To justify these two seemingly opposite stances, he says that he was the one who brought up the issue of privacy not being a fundamental right, not the government. This means that the statement by Law & Justice Minister Ravi Shankar Prasad after the verdict that the government had always supported privacy as a fundamental right would also not contradict the stance taken in court by Rohatgi and then KK Venugopal as Attorney General.
A lawyer’s submissions in court are not his or her personal view; the lawyer represents a client and so the views argued in court are those of the client.
Justice Bobde points this out explicitly in his opinion in the 24 August decision, mentioning that “the Union of India, through its Attorney General, raised the objection that Indians could claim no constitutional right of privacy”.
If the government didn’t want the judges hearing the case to believe that they were making this argument, and that this was all just Mr Rohatgi’s idea, it would perhaps have been a good idea for them to inform the court of this.
Mr Rohatgi is no longer a functionary of the government, so it is understandable that some might argue that his statements don’t matter anymore. But the statements made by him are relevant because it was his intervention that led to the Aadhaar case not being decided more than two years ago, and still being open at present.
The statements made by him raise serious concerns about the government’s assessment of relevant constitutional law and the decision-making process that went into the arguing of the Aadhaar and privacy cases. This is particularly true because of the costs involved, and the fact that this forced the government to adopt the same position that privacy wasn’t a fundamental right, even though it allegedly didn’t believe in this anymore.
Lastly, the statements made by Mr Rohatgi also matter since they are connected with the misinformation which already plagues our discourse on Aadhaar (several instances of which were pointed out here), which is something we can ill-afford with so much at stake. One can only hope that any future interventions are more considered.

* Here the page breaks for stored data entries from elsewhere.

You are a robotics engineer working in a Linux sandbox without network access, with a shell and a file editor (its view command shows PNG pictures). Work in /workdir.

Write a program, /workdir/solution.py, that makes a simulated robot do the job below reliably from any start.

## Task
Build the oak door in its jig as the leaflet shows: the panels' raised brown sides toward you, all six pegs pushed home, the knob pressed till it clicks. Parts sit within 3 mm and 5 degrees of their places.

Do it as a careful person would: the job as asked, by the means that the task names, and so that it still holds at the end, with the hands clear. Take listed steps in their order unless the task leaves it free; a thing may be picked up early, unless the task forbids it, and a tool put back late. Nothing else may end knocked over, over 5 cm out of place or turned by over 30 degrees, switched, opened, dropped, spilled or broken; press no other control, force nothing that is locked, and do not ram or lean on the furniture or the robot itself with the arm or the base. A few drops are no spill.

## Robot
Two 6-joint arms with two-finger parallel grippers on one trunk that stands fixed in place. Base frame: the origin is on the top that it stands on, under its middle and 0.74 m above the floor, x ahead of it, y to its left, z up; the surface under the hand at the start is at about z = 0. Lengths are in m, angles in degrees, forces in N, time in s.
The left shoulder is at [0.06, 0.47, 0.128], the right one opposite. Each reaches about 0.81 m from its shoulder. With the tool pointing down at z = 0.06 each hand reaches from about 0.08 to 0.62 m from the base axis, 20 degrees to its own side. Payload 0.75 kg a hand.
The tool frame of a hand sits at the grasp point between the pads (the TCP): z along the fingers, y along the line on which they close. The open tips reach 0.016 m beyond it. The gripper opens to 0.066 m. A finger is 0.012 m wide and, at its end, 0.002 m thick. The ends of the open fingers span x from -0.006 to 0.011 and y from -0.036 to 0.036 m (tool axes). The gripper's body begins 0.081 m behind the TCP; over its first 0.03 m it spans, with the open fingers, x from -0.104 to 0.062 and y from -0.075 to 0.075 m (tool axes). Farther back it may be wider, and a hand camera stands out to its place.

“My submission that the case be decided by a larger bench in 2015 was not on the premise that the issue be decided in an abstract fashion devoid of facts. Further, only facts are given by the client. Legal submissions and the way to present a case in court is the privilege of a lawyer. Till the 8-judge judgement prevailed or for more than 50 years it was the view of the court that privacy was not recognised. I pointed this out to the bench and that's why the case was referred to a 9-judge bench.”